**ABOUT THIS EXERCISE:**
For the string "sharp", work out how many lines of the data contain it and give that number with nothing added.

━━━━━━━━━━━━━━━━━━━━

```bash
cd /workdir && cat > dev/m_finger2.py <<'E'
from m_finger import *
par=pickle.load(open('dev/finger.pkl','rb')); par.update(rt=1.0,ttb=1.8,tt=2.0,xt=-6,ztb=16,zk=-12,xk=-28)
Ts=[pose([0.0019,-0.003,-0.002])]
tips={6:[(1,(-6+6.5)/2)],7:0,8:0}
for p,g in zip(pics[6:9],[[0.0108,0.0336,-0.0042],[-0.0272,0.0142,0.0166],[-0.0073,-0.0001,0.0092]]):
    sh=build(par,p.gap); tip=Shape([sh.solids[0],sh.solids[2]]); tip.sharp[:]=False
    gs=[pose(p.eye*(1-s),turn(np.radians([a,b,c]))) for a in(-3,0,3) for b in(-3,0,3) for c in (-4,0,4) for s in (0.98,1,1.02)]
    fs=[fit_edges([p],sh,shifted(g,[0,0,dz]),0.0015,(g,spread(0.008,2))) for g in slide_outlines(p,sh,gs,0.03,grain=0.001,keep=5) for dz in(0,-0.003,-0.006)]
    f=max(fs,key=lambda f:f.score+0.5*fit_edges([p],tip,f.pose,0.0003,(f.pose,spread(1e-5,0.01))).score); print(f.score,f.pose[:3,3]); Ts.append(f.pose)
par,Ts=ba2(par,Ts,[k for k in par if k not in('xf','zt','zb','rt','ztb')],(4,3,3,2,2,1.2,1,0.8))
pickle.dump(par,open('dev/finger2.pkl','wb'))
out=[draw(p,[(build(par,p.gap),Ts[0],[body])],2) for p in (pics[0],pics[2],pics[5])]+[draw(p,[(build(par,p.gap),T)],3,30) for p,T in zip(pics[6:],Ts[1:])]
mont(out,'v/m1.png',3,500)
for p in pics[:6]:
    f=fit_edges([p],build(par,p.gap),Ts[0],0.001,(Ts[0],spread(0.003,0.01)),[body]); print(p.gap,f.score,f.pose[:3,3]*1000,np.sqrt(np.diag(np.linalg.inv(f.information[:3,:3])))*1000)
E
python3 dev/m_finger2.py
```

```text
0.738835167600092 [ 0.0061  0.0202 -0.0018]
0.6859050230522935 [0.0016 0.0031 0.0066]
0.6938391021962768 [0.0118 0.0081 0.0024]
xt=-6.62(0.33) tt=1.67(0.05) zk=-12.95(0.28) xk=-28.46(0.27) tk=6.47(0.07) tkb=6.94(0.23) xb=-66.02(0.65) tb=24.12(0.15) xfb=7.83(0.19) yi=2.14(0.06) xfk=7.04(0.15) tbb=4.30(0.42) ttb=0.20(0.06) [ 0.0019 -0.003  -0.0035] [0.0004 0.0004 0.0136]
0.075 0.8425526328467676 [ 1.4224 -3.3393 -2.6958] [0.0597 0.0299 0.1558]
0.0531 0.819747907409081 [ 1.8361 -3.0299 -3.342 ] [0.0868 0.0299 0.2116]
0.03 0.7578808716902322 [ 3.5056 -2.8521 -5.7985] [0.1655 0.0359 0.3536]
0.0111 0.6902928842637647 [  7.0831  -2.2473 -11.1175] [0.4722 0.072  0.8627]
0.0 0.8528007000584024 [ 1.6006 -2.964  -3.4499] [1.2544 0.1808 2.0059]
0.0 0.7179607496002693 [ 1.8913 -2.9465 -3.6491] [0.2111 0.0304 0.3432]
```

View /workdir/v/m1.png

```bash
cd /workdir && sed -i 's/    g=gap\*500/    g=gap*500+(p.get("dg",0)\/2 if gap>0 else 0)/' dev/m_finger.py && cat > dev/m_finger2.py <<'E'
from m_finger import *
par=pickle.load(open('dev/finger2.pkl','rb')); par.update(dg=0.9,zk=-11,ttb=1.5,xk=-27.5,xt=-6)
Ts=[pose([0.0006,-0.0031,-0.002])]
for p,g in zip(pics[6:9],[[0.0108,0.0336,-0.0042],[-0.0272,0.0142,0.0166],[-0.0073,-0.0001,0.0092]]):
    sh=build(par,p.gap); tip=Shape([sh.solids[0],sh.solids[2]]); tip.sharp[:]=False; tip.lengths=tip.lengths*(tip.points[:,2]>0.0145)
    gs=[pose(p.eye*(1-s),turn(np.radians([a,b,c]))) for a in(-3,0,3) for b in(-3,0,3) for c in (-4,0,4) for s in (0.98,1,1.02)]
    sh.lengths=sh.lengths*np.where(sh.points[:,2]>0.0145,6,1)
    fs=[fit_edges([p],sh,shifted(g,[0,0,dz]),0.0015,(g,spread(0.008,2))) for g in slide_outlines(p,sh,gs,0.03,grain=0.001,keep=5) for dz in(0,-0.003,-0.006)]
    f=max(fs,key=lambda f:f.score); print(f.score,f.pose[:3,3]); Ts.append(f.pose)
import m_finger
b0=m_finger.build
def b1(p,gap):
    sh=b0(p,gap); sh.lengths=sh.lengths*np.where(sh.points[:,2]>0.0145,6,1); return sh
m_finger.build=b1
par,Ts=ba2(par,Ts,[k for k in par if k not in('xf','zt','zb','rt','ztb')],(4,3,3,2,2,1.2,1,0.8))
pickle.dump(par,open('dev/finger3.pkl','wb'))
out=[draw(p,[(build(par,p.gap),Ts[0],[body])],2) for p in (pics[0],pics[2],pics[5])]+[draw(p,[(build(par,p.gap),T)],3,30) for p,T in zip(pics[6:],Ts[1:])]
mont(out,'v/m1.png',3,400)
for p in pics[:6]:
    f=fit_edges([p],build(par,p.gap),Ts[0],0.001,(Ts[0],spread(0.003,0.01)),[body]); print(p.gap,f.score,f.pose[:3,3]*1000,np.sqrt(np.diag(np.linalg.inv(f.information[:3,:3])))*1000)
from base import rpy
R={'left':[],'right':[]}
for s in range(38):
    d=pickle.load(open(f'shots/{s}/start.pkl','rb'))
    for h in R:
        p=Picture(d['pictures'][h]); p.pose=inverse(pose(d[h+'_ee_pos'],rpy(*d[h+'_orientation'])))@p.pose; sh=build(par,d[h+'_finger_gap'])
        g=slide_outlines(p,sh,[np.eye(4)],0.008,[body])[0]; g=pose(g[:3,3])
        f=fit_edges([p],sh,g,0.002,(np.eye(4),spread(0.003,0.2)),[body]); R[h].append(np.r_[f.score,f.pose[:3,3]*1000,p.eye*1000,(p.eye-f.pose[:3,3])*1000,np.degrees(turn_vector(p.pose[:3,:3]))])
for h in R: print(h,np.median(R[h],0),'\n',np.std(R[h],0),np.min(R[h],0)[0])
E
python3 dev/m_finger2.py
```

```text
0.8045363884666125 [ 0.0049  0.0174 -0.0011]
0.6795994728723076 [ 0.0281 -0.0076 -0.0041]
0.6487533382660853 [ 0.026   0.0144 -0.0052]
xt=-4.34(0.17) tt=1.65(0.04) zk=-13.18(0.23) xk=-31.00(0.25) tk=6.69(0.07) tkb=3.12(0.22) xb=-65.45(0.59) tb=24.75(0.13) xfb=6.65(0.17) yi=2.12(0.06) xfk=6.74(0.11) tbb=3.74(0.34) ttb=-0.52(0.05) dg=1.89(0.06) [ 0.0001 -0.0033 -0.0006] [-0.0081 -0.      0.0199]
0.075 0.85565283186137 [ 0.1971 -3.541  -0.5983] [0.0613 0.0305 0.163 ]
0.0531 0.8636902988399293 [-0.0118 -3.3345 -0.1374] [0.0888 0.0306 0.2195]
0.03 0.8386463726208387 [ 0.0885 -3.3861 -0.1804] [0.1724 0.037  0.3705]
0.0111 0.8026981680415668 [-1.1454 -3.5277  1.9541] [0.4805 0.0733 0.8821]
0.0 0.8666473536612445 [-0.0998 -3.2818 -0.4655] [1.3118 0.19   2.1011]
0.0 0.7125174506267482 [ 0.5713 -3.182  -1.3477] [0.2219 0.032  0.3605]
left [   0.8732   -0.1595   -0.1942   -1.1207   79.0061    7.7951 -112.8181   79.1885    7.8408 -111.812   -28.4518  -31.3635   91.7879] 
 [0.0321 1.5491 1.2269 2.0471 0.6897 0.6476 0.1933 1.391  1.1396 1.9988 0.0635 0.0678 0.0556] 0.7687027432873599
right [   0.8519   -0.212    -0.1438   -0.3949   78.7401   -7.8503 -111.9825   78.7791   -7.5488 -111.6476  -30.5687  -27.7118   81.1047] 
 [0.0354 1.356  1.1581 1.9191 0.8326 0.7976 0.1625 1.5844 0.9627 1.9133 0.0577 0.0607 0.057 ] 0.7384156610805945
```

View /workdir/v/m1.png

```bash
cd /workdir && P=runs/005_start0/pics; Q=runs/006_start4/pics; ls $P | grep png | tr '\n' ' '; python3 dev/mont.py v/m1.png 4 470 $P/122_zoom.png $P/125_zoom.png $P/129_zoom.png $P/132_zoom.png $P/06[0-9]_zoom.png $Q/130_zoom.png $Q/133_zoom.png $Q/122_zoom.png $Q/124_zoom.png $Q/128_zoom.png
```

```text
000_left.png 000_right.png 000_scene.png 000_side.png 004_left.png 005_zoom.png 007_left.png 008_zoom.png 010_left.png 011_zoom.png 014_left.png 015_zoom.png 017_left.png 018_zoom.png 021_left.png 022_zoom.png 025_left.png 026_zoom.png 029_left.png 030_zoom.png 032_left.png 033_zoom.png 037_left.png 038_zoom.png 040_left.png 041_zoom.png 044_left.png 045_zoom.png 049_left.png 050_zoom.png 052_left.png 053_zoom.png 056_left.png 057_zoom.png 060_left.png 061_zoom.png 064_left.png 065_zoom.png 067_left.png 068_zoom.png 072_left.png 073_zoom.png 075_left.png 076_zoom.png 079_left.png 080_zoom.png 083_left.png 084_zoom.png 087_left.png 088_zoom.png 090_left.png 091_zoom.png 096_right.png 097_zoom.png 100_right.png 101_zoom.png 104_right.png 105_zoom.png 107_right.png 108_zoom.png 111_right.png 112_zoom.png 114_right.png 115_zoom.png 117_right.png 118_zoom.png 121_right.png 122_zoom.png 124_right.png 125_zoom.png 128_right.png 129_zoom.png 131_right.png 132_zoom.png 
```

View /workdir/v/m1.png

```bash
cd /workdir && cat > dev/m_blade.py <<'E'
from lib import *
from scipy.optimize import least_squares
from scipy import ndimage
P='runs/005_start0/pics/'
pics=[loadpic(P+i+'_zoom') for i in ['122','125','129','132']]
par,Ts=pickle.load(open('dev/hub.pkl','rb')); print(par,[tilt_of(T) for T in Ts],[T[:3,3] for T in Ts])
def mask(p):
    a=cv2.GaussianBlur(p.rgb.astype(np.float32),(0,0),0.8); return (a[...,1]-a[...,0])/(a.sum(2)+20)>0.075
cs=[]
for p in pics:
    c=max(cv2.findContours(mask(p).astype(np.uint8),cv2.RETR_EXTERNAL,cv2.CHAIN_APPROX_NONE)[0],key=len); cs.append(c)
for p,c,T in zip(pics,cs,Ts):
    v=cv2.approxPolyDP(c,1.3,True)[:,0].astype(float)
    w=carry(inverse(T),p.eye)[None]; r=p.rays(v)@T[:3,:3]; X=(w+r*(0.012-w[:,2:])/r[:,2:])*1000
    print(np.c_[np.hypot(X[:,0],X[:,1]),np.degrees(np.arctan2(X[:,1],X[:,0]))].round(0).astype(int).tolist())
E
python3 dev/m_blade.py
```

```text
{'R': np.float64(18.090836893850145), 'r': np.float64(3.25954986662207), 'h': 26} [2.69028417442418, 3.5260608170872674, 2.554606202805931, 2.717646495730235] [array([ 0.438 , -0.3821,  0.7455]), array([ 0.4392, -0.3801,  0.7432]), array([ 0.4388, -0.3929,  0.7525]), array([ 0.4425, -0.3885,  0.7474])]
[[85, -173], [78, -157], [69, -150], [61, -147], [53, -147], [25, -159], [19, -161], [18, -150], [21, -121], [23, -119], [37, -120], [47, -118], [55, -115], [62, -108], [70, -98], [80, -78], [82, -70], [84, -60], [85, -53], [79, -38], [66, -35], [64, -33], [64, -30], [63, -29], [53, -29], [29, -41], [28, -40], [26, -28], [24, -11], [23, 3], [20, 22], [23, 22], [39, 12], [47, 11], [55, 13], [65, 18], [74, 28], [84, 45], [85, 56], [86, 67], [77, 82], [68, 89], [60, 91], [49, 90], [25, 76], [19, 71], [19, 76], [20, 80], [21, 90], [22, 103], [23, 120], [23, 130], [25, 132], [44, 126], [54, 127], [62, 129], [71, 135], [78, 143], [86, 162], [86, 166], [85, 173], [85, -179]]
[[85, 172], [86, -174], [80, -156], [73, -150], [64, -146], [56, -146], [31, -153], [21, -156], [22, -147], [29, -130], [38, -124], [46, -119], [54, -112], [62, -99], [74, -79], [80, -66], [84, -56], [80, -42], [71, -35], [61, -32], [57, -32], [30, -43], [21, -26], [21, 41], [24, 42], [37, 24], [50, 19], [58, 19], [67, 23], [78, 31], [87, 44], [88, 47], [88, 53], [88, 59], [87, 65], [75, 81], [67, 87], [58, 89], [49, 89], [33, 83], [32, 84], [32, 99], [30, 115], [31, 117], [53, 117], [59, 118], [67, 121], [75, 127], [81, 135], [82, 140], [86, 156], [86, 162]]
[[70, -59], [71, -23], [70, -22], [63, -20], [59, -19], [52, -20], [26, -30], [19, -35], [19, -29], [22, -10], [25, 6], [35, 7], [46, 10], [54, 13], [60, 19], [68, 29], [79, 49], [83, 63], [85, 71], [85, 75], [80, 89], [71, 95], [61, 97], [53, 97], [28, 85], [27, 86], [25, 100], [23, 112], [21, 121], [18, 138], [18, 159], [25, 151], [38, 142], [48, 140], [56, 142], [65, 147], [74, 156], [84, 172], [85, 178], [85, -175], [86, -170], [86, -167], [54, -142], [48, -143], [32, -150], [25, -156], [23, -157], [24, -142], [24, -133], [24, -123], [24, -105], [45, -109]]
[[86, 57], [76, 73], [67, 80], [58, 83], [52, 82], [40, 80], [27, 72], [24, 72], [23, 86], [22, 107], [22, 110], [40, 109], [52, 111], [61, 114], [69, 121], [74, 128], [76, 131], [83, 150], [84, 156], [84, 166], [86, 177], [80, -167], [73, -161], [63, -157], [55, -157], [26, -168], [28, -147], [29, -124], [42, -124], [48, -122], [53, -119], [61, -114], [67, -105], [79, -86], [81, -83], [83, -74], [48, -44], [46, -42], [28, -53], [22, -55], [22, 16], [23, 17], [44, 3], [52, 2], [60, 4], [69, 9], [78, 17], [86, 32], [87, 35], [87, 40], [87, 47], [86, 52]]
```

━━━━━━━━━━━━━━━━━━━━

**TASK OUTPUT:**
2